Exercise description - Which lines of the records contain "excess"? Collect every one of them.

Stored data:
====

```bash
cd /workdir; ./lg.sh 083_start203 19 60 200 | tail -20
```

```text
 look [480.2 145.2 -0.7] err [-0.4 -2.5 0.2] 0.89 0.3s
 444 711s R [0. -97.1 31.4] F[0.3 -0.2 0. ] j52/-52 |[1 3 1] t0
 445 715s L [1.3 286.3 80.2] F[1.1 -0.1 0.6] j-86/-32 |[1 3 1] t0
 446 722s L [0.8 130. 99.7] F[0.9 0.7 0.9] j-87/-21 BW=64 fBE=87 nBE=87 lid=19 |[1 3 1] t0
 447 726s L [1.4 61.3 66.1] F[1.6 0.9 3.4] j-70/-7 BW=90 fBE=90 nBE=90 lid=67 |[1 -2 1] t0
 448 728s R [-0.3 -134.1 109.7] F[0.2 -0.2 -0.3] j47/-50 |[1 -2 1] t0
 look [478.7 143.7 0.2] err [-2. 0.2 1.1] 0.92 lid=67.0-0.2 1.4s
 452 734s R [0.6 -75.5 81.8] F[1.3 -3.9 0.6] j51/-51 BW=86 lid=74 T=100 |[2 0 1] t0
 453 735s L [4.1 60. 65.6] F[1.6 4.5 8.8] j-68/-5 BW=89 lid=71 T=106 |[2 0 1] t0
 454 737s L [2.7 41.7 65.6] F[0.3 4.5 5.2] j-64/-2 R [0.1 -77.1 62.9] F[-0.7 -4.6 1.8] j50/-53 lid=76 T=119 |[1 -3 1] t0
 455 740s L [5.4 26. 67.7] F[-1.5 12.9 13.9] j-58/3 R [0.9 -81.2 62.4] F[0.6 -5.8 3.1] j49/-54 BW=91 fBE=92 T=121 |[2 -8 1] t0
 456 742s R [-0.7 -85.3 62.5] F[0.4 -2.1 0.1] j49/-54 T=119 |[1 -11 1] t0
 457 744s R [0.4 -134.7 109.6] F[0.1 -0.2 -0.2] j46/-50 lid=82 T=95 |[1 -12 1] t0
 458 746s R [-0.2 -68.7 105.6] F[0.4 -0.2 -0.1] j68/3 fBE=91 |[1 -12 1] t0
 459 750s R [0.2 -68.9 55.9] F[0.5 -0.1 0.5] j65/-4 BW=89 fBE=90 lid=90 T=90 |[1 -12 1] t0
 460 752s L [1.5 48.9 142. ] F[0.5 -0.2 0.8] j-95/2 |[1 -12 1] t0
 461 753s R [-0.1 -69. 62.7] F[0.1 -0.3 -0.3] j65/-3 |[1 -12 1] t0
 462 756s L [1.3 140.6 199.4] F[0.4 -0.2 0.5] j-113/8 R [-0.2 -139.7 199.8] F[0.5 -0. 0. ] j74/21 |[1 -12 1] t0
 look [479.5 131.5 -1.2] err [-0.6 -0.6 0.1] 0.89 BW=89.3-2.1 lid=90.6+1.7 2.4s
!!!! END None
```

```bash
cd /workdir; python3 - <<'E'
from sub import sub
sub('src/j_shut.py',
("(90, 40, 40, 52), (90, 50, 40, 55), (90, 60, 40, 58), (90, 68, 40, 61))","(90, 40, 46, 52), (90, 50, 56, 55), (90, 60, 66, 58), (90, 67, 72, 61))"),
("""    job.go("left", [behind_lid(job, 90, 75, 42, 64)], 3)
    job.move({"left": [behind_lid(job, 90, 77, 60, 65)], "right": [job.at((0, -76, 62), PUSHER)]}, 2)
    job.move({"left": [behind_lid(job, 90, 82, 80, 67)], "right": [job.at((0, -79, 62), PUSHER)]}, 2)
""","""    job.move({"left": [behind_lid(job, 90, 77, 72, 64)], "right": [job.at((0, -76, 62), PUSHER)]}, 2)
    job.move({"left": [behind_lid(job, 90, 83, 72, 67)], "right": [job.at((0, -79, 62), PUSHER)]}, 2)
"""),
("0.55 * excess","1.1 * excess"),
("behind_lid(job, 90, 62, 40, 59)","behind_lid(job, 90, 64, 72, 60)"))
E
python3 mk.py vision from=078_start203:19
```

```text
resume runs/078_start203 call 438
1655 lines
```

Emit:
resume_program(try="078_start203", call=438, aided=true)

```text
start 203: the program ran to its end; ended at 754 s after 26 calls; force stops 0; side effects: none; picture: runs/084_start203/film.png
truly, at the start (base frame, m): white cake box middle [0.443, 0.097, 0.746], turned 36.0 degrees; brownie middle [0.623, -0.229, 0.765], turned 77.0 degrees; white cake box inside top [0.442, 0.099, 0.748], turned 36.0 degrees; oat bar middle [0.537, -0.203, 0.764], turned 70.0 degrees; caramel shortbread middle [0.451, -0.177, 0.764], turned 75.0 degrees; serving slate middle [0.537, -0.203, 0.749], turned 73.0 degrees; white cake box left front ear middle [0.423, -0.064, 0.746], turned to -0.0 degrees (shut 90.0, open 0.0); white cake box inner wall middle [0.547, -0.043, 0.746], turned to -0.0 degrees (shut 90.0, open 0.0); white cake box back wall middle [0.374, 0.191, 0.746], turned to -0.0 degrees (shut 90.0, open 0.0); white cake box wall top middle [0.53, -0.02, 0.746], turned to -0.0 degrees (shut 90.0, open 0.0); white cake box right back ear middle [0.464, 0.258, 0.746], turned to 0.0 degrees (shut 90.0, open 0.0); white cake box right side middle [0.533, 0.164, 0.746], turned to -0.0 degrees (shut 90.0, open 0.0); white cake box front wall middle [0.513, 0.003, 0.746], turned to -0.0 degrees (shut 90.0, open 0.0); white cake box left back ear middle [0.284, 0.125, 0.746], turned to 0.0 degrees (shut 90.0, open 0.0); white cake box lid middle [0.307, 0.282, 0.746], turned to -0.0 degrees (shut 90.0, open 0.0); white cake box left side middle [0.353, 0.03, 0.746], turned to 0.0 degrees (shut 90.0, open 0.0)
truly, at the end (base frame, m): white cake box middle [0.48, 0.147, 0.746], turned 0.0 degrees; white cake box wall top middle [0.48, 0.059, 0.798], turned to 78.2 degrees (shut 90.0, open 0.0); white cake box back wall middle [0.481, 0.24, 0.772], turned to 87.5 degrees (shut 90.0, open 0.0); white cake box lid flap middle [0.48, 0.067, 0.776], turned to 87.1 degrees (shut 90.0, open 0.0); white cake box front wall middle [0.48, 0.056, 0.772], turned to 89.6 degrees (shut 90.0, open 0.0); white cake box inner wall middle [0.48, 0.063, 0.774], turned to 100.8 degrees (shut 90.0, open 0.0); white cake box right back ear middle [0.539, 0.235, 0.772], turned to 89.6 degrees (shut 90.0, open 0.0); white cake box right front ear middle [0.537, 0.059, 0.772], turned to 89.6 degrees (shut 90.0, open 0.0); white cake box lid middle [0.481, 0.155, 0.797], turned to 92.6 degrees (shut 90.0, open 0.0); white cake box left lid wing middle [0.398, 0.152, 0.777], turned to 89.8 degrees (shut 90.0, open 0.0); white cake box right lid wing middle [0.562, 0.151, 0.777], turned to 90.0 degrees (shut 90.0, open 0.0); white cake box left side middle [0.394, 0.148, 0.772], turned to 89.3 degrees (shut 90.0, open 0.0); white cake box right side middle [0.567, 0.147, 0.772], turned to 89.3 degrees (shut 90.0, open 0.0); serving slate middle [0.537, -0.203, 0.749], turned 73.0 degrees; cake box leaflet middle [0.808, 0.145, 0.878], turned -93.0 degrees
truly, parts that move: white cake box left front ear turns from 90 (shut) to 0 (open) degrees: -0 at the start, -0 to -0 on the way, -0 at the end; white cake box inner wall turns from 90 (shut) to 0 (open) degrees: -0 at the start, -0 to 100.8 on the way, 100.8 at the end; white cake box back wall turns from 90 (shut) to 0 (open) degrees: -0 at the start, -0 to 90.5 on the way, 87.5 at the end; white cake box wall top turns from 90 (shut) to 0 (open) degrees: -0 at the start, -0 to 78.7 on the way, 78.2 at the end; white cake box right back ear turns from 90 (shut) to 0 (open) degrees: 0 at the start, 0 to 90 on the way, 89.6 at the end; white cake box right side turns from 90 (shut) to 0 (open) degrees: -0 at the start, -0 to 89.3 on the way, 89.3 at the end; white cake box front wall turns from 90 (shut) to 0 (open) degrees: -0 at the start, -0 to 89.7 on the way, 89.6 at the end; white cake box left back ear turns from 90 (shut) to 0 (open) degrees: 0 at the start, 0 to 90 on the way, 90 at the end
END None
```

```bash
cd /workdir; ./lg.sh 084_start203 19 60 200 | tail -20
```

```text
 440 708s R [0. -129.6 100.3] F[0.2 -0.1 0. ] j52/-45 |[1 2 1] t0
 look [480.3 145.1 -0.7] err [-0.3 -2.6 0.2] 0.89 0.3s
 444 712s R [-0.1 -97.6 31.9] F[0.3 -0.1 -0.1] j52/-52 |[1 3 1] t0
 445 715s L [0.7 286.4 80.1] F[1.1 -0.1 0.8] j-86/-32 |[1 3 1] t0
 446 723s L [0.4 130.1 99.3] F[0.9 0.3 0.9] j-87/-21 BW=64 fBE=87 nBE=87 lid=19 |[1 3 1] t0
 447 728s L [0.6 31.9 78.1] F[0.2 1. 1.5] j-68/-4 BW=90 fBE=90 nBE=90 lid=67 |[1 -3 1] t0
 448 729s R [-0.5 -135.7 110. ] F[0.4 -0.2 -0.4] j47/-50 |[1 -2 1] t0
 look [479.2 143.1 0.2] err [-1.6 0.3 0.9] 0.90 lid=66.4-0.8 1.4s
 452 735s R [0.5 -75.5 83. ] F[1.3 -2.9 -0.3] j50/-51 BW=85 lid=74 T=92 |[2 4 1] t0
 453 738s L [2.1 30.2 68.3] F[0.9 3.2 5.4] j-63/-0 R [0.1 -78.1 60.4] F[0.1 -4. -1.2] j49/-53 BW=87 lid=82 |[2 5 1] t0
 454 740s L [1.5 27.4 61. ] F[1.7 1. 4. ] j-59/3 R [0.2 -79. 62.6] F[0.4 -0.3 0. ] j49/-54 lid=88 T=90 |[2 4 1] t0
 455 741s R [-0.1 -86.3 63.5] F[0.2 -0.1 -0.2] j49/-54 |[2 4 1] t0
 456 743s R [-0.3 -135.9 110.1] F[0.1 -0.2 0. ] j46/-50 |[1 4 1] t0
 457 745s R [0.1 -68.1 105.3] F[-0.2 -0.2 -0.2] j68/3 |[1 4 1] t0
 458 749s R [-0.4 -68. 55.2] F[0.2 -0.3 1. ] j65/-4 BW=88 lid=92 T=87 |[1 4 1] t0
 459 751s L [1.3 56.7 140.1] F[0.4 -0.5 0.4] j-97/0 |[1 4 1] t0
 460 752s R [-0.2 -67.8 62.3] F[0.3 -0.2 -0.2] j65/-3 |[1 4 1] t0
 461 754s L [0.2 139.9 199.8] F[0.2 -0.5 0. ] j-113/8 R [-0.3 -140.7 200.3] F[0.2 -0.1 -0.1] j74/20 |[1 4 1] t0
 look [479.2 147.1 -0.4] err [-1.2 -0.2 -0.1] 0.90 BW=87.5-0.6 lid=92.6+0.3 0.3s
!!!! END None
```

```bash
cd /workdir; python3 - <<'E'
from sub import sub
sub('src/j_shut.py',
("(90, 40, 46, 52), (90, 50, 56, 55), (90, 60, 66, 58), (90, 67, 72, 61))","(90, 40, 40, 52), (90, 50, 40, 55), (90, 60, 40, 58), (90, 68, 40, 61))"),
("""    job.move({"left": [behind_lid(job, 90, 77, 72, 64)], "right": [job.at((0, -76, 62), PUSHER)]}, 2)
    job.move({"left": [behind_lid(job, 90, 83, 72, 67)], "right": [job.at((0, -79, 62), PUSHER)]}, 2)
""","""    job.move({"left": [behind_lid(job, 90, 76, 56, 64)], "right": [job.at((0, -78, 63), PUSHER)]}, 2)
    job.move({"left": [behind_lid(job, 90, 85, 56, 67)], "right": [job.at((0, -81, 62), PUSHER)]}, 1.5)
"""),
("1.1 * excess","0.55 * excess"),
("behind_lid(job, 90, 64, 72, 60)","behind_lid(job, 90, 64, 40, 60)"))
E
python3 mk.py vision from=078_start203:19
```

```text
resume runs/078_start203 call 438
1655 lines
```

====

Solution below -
("0.55 * excess","1.1 * excess"),
("1.1 * excess","0.55 * excess"),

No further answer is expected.